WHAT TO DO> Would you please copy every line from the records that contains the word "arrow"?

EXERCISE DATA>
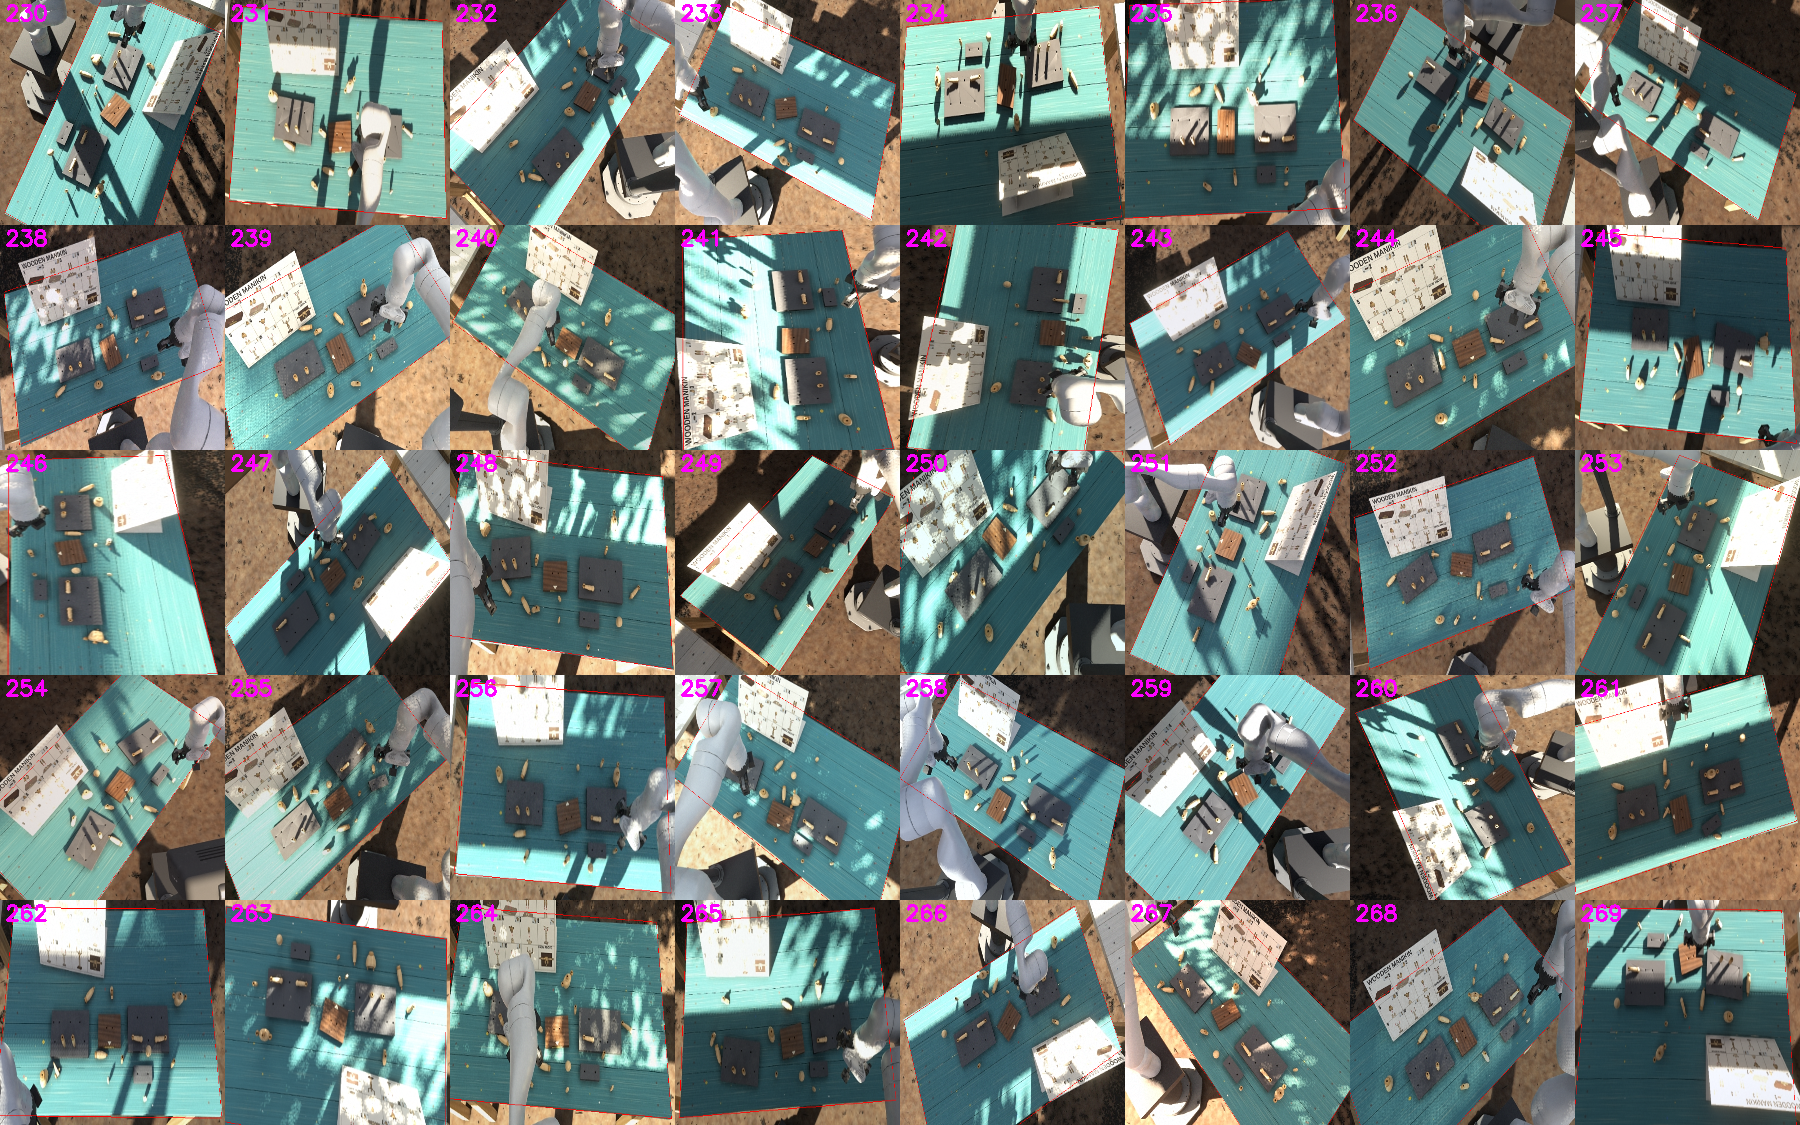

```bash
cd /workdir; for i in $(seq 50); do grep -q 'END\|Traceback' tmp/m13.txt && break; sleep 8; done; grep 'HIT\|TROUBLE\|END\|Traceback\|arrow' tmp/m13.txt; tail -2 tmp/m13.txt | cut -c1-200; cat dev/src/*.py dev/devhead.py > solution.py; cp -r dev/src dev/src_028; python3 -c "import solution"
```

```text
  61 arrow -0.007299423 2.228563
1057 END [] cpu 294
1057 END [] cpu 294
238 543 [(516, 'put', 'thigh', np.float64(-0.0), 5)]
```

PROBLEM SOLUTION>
cd /workdir; for i in $(seq 50); do grep -q 'END\|Traceback' tmp/m13.txt && break; sleep 8; done; grep 'HIT\|TROUBLE\|END\|Traceback\|arrow' tmp/m13.txt; tail -2 tmp/m13.txt | cut -c1-200; cat dev/src/*.py dev/devhead.py > solution.py; cp -r dev/src dev/src_028; python3 -c "import solution"
  61 arrow -0.007299423 2.228563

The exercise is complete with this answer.